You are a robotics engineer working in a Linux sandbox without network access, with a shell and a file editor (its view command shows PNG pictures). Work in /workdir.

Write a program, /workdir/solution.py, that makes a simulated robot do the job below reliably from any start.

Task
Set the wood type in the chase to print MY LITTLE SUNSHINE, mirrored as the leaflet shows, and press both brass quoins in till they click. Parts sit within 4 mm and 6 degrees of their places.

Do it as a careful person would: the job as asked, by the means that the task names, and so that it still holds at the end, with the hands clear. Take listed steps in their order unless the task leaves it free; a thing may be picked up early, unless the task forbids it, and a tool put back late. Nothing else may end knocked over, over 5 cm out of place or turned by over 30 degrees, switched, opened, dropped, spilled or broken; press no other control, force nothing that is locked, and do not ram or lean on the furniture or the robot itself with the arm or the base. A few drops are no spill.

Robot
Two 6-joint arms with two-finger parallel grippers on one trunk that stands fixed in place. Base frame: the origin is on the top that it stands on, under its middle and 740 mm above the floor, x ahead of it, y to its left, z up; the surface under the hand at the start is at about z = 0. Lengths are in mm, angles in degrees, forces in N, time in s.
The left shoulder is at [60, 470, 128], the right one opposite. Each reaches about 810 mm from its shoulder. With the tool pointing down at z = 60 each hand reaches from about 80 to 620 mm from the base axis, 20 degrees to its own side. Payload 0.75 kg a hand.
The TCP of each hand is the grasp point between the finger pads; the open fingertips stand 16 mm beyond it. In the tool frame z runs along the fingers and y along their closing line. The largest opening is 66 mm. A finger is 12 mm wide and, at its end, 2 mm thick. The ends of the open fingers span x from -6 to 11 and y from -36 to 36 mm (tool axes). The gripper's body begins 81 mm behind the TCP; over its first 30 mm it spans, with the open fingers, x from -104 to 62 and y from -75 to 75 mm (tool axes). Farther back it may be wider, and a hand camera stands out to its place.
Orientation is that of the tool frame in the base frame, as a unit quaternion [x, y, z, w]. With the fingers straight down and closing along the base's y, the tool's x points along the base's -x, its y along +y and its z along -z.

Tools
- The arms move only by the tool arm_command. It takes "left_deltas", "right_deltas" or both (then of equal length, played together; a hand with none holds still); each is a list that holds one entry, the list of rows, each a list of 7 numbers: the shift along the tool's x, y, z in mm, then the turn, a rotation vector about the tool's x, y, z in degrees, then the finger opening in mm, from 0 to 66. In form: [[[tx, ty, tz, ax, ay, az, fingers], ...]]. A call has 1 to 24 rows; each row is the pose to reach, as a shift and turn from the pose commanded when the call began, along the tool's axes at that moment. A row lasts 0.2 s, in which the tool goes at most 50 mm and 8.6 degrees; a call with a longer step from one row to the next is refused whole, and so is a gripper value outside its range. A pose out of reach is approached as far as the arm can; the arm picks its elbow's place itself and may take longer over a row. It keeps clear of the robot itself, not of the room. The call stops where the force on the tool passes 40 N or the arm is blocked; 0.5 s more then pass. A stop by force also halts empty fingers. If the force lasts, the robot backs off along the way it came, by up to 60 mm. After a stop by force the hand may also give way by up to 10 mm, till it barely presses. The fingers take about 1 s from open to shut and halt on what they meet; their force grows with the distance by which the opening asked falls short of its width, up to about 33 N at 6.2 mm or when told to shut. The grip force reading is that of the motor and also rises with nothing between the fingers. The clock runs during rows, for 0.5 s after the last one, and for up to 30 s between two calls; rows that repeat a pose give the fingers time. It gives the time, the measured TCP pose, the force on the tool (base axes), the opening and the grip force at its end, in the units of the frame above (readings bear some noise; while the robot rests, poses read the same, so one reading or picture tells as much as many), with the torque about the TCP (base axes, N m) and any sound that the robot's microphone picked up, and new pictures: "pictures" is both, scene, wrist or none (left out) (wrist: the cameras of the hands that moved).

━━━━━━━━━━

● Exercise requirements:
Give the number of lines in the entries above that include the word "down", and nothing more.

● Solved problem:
2